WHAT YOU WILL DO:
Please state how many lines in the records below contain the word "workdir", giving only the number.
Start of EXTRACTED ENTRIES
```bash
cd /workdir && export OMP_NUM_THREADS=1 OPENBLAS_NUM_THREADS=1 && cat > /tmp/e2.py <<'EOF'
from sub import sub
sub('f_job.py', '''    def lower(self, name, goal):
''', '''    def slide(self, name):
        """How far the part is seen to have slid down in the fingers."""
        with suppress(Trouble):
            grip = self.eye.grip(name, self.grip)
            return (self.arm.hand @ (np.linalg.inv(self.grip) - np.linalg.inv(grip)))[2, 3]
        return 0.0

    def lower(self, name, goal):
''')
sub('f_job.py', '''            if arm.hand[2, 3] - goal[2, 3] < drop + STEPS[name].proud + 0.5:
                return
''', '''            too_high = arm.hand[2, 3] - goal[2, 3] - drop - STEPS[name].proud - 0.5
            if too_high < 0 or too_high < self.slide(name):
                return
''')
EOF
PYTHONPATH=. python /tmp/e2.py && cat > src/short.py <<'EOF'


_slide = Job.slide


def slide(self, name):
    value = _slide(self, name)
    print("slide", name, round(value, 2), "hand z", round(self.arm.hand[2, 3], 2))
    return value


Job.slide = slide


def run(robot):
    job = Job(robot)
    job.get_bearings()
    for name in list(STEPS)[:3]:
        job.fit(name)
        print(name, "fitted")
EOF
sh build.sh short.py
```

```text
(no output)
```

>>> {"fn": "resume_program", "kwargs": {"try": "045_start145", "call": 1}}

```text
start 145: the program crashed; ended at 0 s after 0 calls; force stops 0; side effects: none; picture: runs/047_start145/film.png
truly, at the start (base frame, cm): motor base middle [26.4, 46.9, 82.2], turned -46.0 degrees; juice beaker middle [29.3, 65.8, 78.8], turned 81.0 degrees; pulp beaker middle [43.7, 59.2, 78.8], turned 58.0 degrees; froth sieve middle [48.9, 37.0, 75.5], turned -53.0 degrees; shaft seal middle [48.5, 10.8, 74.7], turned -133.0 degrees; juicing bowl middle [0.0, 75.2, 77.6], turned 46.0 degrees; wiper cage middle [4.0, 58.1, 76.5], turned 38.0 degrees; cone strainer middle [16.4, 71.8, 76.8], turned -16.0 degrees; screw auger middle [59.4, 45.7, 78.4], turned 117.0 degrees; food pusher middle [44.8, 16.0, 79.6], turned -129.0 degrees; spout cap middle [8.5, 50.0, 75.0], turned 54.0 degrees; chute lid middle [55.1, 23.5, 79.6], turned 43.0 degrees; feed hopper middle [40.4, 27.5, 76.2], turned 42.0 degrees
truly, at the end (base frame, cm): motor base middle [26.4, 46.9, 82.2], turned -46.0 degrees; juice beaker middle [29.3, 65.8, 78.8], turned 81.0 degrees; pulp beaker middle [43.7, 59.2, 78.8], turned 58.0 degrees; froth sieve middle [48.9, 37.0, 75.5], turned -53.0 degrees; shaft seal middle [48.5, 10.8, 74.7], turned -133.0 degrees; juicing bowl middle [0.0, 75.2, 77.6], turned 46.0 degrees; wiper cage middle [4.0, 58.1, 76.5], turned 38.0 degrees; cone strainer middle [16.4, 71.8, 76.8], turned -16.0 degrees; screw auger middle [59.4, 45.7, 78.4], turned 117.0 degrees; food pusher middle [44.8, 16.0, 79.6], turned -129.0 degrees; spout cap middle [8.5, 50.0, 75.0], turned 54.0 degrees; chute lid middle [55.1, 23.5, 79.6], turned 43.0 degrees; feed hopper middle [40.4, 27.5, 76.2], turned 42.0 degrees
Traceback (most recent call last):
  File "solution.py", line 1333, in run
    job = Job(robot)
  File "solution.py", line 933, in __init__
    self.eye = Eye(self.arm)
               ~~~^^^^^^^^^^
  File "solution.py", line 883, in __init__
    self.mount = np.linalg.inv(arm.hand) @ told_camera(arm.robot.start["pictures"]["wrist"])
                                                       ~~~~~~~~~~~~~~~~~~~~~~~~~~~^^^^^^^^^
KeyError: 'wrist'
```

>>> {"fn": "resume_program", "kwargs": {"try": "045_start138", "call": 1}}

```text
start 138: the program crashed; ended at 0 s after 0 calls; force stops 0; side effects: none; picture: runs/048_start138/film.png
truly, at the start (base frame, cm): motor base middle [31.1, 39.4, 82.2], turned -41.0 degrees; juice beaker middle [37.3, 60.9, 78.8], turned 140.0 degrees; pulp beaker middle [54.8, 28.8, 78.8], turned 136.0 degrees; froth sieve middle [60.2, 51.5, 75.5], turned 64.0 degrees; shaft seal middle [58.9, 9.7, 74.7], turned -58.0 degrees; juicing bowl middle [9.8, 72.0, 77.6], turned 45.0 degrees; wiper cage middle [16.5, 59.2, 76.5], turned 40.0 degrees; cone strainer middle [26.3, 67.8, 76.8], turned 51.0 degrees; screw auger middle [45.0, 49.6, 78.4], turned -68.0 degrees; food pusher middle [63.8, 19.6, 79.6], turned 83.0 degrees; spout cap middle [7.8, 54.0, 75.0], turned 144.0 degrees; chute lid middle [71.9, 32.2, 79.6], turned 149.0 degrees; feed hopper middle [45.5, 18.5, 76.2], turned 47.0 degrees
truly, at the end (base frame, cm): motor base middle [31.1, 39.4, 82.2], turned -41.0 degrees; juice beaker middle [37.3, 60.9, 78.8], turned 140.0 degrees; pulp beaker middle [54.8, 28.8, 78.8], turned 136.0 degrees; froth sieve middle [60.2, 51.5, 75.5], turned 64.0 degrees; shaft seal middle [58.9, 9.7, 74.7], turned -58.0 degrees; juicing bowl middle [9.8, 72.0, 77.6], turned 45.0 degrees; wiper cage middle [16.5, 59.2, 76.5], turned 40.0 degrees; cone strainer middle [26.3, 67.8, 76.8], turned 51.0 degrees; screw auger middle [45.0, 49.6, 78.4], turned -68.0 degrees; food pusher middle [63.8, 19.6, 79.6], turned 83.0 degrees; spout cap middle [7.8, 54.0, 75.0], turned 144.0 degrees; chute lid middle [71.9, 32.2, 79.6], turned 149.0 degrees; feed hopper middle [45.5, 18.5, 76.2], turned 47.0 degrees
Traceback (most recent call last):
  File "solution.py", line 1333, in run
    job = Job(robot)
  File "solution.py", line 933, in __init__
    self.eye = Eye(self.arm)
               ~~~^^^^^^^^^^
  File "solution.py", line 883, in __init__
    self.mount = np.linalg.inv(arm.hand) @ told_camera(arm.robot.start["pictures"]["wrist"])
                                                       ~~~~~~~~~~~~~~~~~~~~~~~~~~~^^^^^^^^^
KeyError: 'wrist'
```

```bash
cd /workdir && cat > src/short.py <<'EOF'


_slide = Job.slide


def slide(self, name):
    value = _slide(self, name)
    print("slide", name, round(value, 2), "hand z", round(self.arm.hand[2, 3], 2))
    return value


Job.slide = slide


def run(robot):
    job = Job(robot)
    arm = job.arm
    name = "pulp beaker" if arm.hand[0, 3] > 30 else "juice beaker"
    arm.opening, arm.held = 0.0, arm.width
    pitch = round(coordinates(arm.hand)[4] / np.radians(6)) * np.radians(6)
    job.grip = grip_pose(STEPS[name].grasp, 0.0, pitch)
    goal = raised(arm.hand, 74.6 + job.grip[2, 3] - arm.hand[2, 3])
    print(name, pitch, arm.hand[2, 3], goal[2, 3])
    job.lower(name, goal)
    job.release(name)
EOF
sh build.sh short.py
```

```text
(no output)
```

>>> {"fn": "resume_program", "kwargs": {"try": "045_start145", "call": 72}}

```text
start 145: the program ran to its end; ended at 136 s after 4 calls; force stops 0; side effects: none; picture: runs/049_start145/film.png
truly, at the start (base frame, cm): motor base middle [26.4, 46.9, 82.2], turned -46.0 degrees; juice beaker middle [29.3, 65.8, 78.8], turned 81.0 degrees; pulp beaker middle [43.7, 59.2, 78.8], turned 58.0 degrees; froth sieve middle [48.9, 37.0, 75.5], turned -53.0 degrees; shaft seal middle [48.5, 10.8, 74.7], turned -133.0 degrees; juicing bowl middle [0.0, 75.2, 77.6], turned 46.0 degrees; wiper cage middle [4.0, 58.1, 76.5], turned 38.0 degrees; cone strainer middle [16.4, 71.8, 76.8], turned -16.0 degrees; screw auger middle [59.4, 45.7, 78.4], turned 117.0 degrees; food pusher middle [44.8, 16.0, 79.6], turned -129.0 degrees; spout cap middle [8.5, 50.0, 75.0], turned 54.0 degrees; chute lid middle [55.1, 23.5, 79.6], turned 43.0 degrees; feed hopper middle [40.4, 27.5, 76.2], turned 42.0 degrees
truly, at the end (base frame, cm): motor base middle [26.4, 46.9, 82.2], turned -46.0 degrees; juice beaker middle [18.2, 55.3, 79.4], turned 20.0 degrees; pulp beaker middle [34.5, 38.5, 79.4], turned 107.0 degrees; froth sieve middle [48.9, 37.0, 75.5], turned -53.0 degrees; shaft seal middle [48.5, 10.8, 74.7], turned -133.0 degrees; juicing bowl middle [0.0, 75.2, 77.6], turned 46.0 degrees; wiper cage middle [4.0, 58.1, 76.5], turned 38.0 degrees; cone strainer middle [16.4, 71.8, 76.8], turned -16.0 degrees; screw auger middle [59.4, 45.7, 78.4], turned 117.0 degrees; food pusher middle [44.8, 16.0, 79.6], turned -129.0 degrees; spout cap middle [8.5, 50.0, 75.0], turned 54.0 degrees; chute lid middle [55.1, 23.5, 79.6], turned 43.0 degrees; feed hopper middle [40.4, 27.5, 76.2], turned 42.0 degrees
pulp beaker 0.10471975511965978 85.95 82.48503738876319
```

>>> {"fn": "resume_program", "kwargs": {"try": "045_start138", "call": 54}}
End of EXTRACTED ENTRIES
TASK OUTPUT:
2